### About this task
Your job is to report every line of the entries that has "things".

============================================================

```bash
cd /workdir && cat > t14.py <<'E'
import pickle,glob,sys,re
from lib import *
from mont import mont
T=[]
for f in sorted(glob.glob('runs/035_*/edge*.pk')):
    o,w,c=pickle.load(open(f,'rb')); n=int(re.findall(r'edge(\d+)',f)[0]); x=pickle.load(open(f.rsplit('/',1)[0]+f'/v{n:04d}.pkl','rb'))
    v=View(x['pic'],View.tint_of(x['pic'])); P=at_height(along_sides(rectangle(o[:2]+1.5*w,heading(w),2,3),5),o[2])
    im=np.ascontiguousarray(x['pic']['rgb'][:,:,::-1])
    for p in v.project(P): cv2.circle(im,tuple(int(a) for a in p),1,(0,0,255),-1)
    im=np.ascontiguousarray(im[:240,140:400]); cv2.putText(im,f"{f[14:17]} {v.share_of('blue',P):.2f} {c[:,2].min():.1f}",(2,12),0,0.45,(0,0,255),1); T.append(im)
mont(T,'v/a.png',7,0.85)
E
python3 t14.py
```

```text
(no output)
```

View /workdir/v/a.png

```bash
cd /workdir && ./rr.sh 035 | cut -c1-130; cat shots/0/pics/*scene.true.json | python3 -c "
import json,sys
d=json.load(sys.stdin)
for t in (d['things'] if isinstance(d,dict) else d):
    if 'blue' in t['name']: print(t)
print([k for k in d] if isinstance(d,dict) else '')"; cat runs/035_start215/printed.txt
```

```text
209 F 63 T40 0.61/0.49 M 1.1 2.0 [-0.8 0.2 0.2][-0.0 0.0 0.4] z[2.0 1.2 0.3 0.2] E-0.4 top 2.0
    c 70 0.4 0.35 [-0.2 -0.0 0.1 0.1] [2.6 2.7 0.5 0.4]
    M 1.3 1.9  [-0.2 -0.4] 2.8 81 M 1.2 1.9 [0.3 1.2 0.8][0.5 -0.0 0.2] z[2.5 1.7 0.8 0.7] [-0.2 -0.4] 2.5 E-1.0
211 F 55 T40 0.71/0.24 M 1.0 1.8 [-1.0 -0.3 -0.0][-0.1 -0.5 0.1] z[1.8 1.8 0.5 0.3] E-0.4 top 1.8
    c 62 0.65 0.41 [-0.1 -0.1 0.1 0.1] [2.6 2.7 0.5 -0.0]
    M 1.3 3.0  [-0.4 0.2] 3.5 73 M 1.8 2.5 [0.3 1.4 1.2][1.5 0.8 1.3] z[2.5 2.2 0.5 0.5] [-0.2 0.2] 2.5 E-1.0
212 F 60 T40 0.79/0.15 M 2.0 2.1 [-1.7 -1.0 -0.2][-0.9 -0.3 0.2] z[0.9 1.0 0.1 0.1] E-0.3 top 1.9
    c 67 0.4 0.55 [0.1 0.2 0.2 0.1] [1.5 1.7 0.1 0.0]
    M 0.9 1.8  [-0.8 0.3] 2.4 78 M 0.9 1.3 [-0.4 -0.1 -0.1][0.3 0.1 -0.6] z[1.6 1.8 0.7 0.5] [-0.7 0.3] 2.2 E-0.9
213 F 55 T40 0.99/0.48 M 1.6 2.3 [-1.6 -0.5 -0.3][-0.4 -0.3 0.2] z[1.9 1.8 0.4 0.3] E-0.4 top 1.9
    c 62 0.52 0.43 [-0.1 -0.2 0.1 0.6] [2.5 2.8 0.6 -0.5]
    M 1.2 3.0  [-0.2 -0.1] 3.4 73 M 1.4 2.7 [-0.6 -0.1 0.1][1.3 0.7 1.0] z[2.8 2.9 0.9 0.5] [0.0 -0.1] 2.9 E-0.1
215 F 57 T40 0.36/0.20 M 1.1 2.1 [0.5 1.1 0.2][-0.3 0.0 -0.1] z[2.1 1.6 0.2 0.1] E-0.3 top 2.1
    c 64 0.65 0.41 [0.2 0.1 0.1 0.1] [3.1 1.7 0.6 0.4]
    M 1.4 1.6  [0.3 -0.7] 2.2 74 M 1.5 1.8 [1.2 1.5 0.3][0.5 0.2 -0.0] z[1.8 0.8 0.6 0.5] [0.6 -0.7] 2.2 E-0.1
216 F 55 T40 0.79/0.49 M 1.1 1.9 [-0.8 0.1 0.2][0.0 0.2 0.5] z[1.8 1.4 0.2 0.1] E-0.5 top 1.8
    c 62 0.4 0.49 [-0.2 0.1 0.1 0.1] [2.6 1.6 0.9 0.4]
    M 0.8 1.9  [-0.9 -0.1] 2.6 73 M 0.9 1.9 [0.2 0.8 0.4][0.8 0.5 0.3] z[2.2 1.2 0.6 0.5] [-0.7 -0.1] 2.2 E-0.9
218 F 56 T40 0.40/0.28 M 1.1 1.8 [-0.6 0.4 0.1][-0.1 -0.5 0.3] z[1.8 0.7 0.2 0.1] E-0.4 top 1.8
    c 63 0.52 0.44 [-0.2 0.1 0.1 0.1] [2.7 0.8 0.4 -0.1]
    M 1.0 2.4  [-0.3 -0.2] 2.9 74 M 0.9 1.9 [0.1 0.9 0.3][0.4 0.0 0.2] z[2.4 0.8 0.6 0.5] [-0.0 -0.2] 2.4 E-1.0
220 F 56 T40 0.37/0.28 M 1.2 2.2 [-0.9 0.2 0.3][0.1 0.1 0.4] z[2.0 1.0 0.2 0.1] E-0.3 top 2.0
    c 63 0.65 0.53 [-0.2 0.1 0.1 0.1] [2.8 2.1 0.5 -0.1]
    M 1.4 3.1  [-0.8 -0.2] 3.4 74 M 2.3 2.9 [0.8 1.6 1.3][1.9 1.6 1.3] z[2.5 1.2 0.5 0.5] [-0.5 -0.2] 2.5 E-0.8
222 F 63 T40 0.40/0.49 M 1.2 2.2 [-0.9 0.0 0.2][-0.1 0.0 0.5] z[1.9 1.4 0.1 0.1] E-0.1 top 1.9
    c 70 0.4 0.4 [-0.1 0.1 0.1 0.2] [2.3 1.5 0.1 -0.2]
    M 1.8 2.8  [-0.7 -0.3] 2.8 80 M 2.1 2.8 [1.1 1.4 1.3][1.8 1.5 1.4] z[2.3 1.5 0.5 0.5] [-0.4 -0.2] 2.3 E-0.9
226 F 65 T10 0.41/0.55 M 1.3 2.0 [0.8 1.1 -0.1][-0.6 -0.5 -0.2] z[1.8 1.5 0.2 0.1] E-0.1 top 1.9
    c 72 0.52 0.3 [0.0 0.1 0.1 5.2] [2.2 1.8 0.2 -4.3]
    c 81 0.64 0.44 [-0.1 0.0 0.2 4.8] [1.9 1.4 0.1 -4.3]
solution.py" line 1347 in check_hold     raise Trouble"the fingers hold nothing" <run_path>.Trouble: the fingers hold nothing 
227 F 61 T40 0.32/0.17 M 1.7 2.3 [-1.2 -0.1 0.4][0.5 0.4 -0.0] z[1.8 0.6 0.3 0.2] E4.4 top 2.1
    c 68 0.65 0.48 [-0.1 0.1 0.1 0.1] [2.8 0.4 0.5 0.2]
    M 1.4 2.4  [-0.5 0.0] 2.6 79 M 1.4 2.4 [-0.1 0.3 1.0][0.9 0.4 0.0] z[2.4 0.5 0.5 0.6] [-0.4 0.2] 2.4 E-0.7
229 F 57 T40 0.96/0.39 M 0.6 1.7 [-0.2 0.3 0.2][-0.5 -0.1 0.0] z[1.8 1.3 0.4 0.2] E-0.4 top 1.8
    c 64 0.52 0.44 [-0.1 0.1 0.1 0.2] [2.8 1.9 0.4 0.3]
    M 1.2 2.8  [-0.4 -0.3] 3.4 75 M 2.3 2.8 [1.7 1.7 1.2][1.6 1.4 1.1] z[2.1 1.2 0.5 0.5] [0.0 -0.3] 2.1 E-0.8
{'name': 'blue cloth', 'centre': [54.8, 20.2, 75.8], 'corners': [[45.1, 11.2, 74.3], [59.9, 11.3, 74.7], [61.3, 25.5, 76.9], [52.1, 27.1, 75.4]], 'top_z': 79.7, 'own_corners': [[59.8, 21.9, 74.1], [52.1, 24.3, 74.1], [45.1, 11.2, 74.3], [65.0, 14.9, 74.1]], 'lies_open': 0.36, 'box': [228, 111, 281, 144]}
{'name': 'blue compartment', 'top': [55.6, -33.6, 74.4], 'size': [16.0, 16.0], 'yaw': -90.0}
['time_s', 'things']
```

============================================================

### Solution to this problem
for t in (d['things'] if isinstance(d,dict) else d):
['time_s', 'things']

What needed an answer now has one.